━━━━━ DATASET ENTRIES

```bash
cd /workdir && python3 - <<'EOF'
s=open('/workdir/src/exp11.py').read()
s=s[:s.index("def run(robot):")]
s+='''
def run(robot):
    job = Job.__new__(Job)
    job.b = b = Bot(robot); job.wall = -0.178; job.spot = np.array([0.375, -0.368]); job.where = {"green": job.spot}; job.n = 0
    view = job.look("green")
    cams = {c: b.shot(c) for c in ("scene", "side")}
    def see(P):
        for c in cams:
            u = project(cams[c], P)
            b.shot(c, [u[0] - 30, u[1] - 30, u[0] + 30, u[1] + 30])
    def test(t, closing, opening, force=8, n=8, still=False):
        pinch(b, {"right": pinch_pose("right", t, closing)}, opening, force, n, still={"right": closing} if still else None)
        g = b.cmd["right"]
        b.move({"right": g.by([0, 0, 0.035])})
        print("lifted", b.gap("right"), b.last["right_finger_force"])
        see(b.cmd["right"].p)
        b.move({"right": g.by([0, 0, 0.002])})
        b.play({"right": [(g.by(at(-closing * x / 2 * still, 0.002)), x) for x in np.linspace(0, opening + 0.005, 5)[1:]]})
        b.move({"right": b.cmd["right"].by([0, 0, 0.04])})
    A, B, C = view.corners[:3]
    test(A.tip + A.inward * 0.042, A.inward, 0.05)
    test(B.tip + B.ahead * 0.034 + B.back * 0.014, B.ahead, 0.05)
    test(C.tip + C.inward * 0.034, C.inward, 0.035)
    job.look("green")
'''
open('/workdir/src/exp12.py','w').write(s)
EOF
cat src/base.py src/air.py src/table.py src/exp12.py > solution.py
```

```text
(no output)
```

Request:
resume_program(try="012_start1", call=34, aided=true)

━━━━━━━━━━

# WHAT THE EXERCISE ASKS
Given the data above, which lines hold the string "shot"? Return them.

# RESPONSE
    cams = {c: b.shot(c) for c in ("scene", "side")}
            b.shot(c, [u[0] - 30, u[1] - 30, u[0] + 30, u[1] + 30])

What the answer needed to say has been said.